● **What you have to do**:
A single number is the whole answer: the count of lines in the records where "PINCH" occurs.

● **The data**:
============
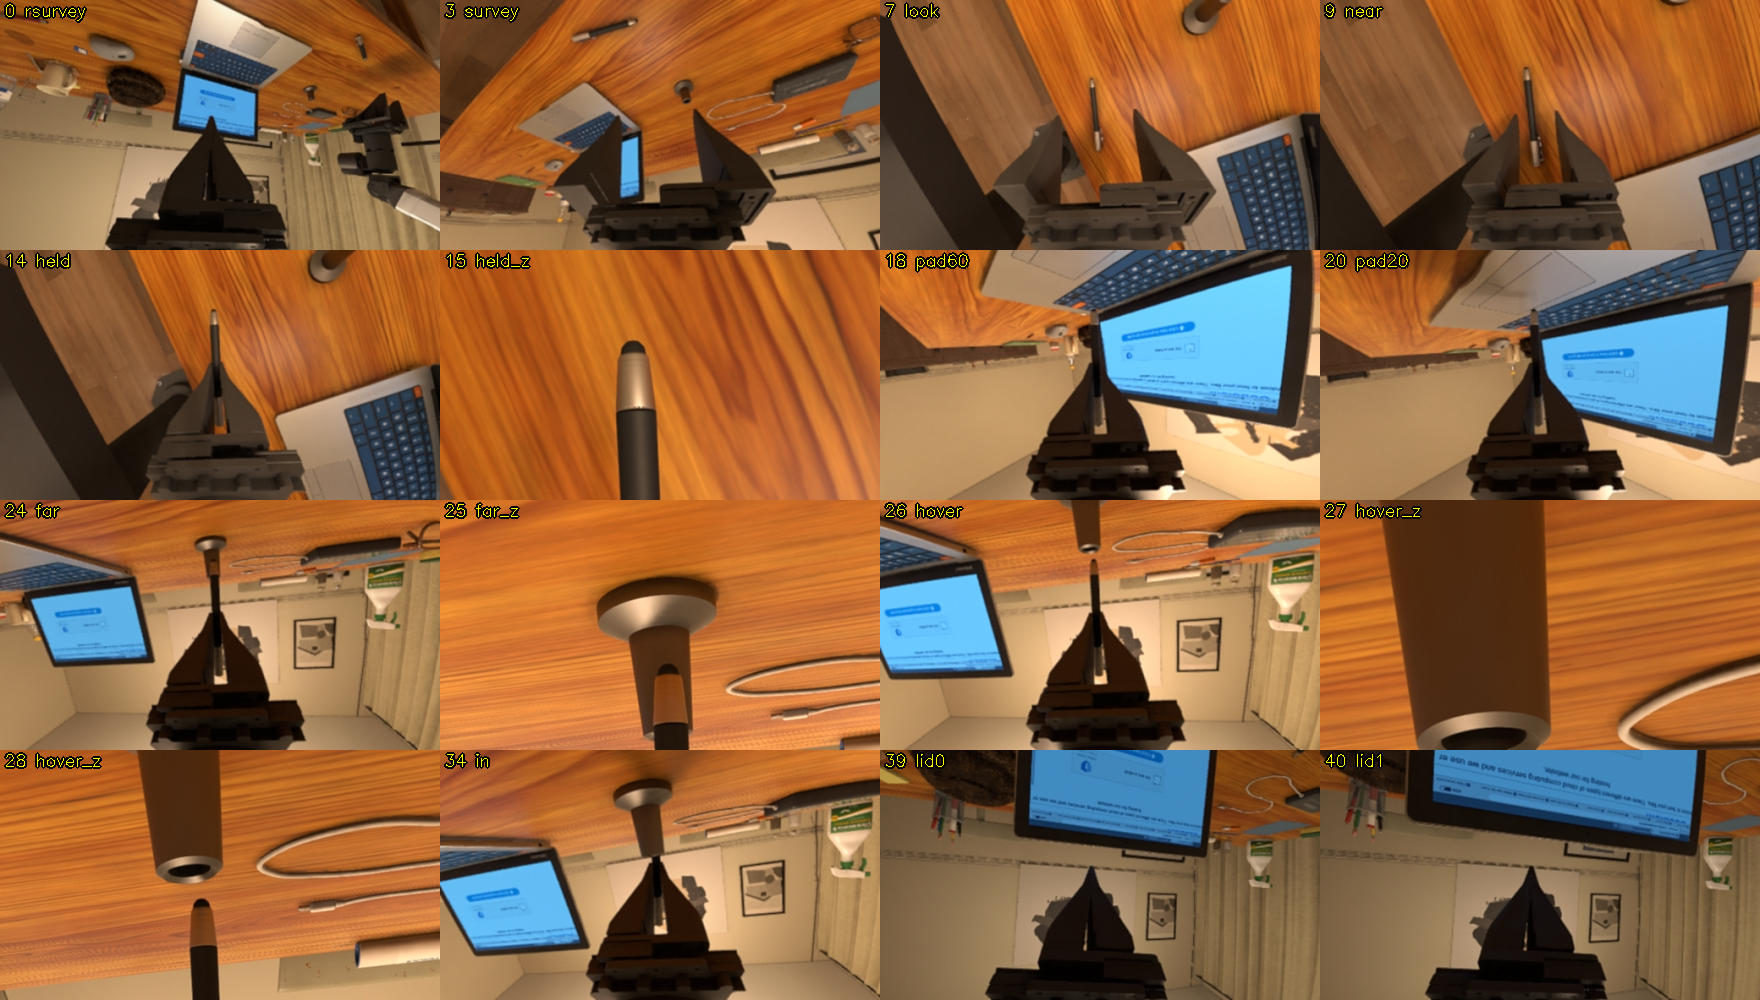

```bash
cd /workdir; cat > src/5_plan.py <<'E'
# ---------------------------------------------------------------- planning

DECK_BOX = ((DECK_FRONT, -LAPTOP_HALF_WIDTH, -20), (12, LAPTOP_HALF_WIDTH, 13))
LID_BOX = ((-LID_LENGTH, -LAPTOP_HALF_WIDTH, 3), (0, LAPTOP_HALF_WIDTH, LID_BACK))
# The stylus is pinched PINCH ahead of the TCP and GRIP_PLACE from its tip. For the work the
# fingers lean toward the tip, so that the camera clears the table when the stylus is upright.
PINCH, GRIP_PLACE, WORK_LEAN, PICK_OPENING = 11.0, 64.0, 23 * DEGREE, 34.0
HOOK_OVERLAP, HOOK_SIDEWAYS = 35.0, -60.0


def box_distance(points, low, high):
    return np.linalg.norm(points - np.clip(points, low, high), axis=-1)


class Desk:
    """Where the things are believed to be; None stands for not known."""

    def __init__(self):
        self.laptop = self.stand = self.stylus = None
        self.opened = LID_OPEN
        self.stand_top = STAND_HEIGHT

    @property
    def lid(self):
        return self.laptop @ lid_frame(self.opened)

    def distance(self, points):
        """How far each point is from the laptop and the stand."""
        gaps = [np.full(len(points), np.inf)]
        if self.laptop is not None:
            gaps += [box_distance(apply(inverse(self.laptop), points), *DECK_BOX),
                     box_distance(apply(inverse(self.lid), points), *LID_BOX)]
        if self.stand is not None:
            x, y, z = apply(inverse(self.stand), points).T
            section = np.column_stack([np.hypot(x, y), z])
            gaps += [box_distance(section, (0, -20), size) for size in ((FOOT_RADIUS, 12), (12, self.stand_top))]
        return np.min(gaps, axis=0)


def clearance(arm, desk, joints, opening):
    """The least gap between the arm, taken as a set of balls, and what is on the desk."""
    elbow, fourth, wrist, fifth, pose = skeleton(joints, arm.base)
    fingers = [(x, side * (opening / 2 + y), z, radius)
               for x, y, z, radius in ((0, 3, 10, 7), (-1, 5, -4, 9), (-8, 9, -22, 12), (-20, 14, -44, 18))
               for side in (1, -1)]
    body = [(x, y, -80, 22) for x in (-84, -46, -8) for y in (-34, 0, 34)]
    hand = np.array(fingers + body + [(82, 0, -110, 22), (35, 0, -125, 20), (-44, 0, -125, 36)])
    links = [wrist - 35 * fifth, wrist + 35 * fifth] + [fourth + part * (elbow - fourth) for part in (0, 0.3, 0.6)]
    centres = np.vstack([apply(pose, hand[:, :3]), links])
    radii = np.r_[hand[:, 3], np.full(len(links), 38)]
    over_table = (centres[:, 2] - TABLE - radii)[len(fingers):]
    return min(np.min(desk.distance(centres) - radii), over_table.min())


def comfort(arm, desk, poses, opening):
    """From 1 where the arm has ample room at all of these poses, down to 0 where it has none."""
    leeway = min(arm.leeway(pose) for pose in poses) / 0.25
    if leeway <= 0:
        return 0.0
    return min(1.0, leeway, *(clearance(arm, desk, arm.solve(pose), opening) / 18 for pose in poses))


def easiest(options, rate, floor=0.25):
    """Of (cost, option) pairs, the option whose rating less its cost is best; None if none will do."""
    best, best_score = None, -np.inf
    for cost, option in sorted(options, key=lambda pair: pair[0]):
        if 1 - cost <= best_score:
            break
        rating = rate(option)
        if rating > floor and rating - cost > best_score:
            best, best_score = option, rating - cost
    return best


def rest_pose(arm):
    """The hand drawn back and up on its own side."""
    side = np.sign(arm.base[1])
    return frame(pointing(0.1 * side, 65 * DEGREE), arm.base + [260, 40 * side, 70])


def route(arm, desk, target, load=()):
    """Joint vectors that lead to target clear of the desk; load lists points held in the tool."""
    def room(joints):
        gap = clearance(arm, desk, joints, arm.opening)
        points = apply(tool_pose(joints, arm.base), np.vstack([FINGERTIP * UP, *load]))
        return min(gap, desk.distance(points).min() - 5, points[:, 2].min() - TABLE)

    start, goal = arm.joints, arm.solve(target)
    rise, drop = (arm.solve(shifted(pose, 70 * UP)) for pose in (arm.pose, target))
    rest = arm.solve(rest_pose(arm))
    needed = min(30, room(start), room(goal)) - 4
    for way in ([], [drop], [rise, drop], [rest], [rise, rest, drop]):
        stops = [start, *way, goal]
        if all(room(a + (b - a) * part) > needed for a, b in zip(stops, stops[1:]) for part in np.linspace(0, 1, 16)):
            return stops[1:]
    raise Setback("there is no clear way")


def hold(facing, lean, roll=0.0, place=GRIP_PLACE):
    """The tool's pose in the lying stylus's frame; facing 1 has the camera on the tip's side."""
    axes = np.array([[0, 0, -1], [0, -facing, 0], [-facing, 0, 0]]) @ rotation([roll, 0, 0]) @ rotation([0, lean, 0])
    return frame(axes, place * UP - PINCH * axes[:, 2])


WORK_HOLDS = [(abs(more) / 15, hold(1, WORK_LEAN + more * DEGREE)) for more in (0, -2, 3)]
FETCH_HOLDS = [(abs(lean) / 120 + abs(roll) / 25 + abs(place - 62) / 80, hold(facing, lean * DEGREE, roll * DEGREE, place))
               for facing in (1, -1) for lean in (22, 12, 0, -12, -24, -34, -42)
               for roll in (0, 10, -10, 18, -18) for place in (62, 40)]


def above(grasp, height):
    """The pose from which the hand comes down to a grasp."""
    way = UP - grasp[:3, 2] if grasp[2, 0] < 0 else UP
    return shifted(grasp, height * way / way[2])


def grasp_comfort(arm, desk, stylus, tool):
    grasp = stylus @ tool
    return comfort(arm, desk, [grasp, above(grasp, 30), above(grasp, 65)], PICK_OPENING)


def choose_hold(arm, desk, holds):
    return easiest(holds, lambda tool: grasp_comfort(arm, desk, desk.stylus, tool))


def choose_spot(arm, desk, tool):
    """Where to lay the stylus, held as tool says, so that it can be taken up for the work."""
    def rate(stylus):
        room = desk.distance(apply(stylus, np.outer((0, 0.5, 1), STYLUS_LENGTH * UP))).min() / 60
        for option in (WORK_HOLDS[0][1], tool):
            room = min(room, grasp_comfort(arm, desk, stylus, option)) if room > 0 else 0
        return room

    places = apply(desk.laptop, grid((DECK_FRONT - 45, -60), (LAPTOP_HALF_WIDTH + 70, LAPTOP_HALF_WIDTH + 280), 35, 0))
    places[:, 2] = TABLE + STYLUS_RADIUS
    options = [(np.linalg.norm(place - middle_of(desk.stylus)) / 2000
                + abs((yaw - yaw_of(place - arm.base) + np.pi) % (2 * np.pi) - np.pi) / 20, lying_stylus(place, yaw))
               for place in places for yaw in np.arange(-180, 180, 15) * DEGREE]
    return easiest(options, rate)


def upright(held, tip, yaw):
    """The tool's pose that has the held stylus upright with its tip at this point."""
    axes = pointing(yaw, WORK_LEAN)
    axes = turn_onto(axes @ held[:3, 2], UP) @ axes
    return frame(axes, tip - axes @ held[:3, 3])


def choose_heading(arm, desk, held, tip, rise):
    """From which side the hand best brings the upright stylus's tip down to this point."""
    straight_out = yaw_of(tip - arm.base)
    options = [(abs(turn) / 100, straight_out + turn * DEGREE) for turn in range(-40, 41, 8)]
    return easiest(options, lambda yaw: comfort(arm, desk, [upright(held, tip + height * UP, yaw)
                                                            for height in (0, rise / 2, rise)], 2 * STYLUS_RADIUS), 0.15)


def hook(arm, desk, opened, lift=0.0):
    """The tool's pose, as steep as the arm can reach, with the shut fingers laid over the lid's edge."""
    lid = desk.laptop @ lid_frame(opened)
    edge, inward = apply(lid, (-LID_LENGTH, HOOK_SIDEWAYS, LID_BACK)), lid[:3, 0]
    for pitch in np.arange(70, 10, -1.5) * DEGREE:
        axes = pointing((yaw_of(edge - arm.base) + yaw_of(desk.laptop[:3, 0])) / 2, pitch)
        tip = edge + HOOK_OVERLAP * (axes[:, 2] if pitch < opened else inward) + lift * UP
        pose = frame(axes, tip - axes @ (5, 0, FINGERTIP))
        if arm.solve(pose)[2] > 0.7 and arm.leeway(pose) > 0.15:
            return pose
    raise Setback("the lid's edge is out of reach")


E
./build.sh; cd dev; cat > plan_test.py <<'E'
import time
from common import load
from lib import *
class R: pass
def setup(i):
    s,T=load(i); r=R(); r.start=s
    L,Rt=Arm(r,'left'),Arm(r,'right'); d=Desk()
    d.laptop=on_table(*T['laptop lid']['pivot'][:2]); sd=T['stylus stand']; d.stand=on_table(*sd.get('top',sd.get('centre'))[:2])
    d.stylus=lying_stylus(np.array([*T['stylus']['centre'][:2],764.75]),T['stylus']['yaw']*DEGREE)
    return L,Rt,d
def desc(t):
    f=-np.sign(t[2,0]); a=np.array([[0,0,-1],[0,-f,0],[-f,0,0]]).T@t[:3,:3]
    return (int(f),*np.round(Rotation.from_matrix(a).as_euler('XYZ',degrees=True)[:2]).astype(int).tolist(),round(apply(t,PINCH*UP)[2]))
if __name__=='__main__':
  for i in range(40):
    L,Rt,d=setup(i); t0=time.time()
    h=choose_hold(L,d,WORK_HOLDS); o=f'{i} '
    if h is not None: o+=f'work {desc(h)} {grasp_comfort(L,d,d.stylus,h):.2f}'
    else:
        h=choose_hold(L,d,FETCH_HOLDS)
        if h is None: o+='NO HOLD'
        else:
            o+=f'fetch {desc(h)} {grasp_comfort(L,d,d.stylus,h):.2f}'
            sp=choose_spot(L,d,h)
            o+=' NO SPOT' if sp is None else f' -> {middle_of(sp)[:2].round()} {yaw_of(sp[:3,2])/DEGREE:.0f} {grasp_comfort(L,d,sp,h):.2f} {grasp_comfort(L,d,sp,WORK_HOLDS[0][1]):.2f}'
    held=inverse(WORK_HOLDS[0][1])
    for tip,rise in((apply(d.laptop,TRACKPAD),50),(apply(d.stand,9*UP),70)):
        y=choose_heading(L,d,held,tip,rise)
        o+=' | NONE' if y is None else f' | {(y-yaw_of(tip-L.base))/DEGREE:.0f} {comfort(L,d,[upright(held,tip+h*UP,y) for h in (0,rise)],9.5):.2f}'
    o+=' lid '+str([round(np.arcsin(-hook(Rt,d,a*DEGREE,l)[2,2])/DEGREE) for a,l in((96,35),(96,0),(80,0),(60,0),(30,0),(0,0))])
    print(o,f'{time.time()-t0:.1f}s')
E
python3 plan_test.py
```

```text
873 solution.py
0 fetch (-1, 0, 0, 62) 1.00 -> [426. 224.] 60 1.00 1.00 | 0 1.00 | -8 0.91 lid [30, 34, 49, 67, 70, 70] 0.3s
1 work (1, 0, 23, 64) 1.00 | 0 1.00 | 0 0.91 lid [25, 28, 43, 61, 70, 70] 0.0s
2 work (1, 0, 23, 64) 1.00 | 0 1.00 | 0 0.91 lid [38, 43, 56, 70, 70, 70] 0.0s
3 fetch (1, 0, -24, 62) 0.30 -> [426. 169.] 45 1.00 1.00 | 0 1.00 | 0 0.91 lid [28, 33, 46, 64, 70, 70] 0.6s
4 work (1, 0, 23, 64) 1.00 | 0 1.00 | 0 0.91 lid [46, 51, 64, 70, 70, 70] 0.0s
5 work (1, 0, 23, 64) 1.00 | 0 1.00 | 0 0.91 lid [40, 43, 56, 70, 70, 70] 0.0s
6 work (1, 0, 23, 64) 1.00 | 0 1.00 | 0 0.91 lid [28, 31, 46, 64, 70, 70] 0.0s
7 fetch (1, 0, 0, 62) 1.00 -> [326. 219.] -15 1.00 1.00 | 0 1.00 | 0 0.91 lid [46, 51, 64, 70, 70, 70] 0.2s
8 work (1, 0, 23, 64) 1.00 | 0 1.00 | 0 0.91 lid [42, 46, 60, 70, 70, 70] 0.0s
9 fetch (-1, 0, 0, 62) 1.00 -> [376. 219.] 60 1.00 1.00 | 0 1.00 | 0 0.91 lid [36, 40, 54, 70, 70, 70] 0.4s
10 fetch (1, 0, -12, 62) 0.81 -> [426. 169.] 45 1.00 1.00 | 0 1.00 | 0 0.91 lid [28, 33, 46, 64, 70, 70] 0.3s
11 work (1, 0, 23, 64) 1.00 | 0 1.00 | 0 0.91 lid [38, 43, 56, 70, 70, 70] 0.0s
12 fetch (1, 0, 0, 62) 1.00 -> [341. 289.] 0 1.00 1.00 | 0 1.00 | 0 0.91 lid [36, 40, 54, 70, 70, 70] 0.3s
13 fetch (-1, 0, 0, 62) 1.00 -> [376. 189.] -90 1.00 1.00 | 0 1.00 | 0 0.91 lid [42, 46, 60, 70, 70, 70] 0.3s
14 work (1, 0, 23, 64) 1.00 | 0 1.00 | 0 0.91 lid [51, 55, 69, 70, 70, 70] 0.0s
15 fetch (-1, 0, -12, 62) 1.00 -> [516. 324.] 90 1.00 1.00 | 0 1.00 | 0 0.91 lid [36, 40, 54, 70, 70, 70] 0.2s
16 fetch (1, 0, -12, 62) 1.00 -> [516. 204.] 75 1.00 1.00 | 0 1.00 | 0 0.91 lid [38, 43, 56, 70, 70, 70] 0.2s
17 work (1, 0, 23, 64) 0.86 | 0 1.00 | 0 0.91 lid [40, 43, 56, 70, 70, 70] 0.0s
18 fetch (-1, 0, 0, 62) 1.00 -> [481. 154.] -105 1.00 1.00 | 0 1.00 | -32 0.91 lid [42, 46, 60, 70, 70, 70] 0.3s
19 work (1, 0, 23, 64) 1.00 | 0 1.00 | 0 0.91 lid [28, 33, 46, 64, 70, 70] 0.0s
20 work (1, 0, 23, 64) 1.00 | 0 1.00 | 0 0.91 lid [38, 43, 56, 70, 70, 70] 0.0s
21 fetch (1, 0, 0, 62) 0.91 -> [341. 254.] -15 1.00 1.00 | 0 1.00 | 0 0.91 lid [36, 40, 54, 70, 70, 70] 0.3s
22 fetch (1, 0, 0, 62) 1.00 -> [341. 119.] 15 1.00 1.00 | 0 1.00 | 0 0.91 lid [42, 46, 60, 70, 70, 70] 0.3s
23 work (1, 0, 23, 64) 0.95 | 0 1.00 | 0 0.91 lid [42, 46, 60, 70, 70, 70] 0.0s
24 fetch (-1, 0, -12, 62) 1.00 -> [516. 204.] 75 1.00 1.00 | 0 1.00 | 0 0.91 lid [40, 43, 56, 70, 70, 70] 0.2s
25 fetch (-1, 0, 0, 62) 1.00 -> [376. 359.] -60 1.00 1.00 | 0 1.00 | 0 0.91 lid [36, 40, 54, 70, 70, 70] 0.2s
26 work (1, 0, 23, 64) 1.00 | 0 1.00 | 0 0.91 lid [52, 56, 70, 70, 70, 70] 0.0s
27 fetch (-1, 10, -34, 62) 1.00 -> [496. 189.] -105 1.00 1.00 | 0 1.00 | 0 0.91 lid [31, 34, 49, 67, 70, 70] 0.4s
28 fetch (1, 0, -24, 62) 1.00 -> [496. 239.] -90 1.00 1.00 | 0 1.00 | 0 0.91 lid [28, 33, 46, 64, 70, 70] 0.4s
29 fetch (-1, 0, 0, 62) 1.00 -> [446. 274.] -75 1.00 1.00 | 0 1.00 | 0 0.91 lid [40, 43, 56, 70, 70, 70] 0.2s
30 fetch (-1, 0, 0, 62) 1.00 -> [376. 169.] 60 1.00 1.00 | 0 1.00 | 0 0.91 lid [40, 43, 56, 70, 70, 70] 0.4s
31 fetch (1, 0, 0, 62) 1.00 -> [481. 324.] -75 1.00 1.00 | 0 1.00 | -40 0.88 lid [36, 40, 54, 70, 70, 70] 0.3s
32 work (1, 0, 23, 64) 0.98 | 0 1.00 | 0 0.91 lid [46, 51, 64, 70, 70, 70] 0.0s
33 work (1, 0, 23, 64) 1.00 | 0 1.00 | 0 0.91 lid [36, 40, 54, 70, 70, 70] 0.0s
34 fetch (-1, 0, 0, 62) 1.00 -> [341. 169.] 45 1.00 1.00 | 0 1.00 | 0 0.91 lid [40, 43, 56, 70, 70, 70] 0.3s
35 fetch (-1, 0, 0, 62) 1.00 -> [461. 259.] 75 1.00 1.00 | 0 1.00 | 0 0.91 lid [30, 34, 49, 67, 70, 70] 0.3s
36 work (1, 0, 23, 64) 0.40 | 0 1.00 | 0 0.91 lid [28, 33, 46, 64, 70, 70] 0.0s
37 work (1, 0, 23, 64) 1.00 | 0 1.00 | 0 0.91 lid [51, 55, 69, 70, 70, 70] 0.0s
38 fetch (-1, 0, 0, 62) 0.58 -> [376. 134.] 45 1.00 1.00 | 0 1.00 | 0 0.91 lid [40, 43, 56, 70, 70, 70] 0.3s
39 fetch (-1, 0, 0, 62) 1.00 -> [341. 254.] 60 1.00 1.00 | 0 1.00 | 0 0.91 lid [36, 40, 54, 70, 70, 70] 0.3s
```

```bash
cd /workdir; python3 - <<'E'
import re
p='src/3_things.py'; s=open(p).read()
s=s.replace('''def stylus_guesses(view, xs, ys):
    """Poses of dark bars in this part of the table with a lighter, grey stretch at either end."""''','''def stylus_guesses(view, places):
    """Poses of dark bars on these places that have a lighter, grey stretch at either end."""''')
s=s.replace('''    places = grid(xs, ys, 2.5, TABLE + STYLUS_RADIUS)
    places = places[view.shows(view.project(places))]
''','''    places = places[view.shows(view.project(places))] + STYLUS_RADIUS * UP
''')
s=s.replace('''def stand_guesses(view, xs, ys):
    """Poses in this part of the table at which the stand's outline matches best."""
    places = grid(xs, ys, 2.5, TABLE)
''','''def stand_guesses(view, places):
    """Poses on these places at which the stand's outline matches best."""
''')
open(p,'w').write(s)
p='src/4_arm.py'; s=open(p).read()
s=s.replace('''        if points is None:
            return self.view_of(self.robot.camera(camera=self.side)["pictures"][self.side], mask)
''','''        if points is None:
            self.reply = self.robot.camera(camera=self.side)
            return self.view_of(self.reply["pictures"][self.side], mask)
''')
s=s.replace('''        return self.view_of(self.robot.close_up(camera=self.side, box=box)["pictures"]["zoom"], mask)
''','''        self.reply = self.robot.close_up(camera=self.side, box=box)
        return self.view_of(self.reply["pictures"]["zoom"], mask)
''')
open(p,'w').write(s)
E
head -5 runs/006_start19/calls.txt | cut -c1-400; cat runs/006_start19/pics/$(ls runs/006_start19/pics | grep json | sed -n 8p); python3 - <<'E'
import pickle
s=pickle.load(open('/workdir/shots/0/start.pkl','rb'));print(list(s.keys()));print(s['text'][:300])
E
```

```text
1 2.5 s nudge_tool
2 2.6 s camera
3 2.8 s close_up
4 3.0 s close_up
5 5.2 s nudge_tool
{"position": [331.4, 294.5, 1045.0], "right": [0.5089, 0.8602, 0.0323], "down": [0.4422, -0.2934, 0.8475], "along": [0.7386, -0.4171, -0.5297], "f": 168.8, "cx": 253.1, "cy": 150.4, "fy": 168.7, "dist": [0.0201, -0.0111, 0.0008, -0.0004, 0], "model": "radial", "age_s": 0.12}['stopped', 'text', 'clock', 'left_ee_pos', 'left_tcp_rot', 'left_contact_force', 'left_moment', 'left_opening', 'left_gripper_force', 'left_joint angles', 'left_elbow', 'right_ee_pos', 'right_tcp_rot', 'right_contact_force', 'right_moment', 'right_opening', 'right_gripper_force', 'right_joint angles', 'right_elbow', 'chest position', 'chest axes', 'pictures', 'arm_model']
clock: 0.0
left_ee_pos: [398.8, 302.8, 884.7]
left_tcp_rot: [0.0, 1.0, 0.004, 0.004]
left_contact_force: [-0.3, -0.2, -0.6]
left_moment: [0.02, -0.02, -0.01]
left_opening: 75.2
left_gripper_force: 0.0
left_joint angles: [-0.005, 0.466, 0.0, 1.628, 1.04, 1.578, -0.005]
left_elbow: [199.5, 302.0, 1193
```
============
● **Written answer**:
4